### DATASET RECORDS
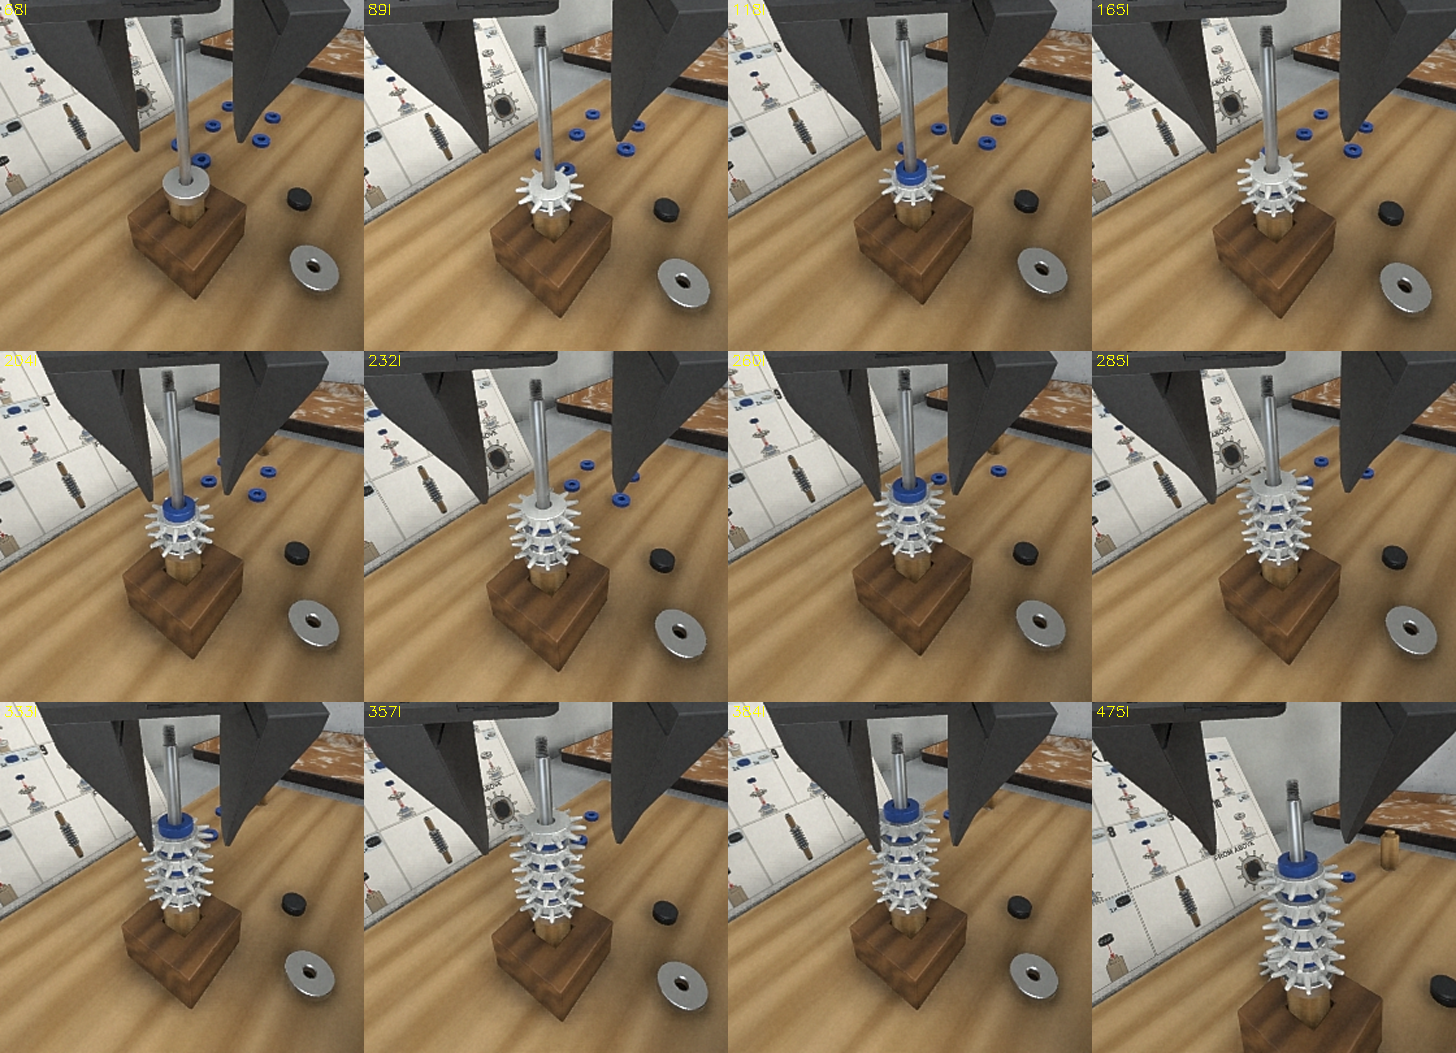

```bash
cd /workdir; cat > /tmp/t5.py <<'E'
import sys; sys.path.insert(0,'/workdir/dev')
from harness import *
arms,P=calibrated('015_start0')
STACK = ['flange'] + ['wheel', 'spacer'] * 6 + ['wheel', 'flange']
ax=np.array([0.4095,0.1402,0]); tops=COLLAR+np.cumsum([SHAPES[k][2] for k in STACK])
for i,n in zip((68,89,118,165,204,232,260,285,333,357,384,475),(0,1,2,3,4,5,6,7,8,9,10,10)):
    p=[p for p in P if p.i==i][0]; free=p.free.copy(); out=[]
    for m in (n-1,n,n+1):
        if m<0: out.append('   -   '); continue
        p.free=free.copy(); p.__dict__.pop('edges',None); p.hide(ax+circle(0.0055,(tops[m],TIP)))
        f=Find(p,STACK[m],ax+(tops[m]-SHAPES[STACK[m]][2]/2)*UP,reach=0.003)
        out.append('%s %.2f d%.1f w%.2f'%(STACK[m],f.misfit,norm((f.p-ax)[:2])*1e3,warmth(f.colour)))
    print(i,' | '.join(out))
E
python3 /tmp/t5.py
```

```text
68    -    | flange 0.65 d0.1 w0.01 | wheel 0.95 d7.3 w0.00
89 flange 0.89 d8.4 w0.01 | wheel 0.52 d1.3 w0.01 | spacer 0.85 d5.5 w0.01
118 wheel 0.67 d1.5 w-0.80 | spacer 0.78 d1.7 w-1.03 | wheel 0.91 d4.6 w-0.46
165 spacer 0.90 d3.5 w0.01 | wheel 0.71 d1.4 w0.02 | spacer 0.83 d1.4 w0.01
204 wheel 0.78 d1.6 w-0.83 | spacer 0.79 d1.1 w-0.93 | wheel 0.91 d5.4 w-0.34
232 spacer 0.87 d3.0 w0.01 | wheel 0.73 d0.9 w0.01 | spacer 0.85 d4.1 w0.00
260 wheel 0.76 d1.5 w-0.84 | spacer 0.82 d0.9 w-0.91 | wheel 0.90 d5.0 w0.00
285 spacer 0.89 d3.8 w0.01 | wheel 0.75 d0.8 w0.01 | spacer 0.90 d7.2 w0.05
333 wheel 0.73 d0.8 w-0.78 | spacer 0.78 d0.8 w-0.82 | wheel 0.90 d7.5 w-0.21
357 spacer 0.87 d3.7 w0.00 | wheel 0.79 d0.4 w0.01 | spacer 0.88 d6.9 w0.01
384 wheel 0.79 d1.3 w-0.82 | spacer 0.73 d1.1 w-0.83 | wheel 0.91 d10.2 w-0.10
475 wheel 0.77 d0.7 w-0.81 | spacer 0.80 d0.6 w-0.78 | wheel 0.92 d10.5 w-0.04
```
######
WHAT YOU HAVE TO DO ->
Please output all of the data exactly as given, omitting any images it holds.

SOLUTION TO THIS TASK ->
```bash
cd /workdir; cat > /tmp/t5.py <<'E'
import sys; sys.path.insert(0,'/workdir/dev')
from harness import *
arms,P=calibrated('015_start0')
STACK = ['flange'] + ['wheel', 'spacer'] * 6 + ['wheel', 'flange']
ax=np.array([0.4095,0.1402,0]); tops=COLLAR+np.cumsum([SHAPES[k][2] for k in STACK])
for i,n in zip((68,89,118,165,204,232,260,285,333,357,384,475),(0,1,2,3,4,5,6,7,8,9,10,10)):
    p=[p for p in P if p.i==i][0]; free=p.free.copy(); out=[]
    for m in (n-1,n,n+1):
        if m<0: out.append('   -   '); continue
        p.free=free.copy(); p.__dict__.pop('edges',None); p.hide(ax+circle(0.0055,(tops[m],TIP)))
        f=Find(p,STACK[m],ax+(tops[m]-SHAPES[STACK[m]][2]/2)*UP,reach=0.003)
        out.append('%s %.2f d%.1f w%.2f'%(STACK[m],f.misfit,norm((f.p-ax)[:2])*1e3,warmth(f.colour)))
    print(i,' | '.join(out))
E
python3 /tmp/t5.py
```

```text
68    -    | flange 0.65 d0.1 w0.01 | wheel 0.95 d7.3 w0.00
89 flange 0.89 d8.4 w0.01 | wheel 0.52 d1.3 w0.01 | spacer 0.85 d5.5 w0.01
118 wheel 0.67 d1.5 w-0.80 | spacer 0.78 d1.7 w-1.03 | wheel 0.91 d4.6 w-0.46
165 spacer 0.90 d3.5 w0.01 | wheel 0.71 d1.4 w0.02 | spacer 0.83 d1.4 w0.01
204 wheel 0.78 d1.6 w-0.83 | spacer 0.79 d1.1 w-0.93 | wheel 0.91 d5.4 w-0.34
232 spacer 0.87 d3.0 w0.01 | wheel 0.73 d0.9 w0.01 | spacer 0.85 d4.1 w0.00
260 wheel 0.76 d1.5 w-0.84 | spacer 0.82 d0.9 w-0.91 | wheel 0.90 d5.0 w0.00
285 spacer 0.89 d3.8 w0.01 | wheel 0.75 d0.8 w0.01 | spacer 0.90 d7.2 w0.05
333 wheel 0.73 d0.8 w-0.78 | spacer 0.78 d0.8 w-0.82 | wheel 0.90 d7.5 w-0.21
357 spacer 0.87 d3.7 w0.00 | wheel 0.79 d0.4 w0.01 | spacer 0.88 d6.9 w0.01
384 wheel 0.79 d1.3 w-0.82 | spacer 0.73 d1.1 w-0.83 | wheel 0.91 d10.2 w-0.10
475 wheel 0.77 d0.7 w-0.81 | spacer 0.80 d0.6 w-0.78 | wheel 0.92 d10.5 w-0.04
```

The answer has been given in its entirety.